The February 2012 issue of the Oregon Board of Dentistry's professional newsletter included the following statement on the standard of care regarding dental radiographs:

The Standard of Care in Oregon requires that current radiographs are available prior to providing treatment to a patient. If a patient without a medical justification refuses to allow radiographs to be taken, even with the offer to sign a waiver, then providing treatment to that patient would violate the Standard of Care in Oregon.

Since then, according to an Associated Press story, dentists have been "erring on the side of caution" to protect themselves from malpractice claims and avoid putting their licenses in jeopardy.

Some dentists say the description provided by the dental board is confusing with regard to what constitutes "current," the AP reported.

The rule of thumb is spelled out in guidelines from the ADA and the U.S. Food and Drug Administration (FDA), according to Patrick Braatz, executive director of the Oregon Board of Dentistry.

Those guidelines call for posterior bitewing exams every 24-36 months in established adult patients with no caries and no increased risk of developing caries and every 18-36 months for adolescents with permanent dentition (Journal of the American Dental Association, September 2006, Vol. 137:9, pp. 1,304-1,312). For recall adult patients with caries or at increased risk of developing caries, the exams are recommended at 6- to 18-month intervals.
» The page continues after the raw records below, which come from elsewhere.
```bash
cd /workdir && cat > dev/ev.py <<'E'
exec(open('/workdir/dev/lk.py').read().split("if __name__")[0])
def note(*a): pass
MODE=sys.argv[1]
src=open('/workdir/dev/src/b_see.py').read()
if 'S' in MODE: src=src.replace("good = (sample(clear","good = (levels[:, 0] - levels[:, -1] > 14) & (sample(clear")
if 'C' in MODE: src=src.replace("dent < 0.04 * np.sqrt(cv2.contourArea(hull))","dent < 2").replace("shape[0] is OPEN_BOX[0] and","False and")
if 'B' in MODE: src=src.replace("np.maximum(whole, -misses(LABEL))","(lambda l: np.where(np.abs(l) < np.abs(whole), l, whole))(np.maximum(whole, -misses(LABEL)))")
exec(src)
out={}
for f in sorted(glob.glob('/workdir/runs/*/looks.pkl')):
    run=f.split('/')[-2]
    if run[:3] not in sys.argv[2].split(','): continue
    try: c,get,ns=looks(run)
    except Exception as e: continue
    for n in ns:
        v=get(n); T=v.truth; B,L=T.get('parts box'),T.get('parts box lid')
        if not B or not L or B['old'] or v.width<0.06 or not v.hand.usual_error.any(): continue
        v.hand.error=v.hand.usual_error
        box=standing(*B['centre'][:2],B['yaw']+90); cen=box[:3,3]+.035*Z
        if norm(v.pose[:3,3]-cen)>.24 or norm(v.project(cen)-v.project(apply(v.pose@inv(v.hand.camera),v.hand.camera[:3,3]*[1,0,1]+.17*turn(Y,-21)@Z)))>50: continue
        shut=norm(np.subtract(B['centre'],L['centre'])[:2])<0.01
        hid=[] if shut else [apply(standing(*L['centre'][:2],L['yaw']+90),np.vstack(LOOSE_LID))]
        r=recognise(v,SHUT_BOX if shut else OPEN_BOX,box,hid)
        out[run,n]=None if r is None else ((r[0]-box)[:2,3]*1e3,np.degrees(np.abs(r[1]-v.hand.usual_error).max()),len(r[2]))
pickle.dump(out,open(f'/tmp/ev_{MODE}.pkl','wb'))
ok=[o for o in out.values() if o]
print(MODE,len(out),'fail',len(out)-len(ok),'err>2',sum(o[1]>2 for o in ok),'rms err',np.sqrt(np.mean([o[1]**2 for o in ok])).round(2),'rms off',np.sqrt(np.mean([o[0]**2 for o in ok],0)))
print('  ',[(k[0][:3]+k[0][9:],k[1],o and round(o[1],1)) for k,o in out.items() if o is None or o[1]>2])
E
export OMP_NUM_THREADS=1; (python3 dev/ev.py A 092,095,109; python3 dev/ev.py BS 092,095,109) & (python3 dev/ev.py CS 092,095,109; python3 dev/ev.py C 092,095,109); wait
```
"A patient refusing to have x-rays taken is not something that a dentist can agree to as it violates the standard of care," Braatz told DrBicuspid.com in an email. "X-rays are a diagnostic tool, and based on the condition of a patient's oral health and the guidelines from the ADA and the FDA and what is taught in dental school is what is considered the standard of care for dentists."

The board receives calls every week about this issue, Braatz added.

"People are being told that it is a law, so we wanted to clarify that it is not a law or rule but the standard of care," he said.

The ADA/FDA guidelines also say there is little evidence to support use of dental x-rays to search for problems in asymptomatic patients, and that dentists should not prescribe routine dental radiographs at present intervals.

"Instead, they should prescribe radiographs after an evaluation of the patient's needs that includes a health history review, a clinical dental history assessment, a clinical examination and an evaluation of susceptibility to dental diseases," wrote the ADA Council on Scientific Affairs.

In addition, because every precaution should be taken to minimize radiation exposure, the ADA and FDA recommend that protective thyroid collars and aprons be used whenever possible.

"Dentists should weight the benefits of dental radiographs against the consequences of increasing a patient's exposure to radiation and implement appropriate radiation control procedures," the ADA Council on Scientific Affairs concluded.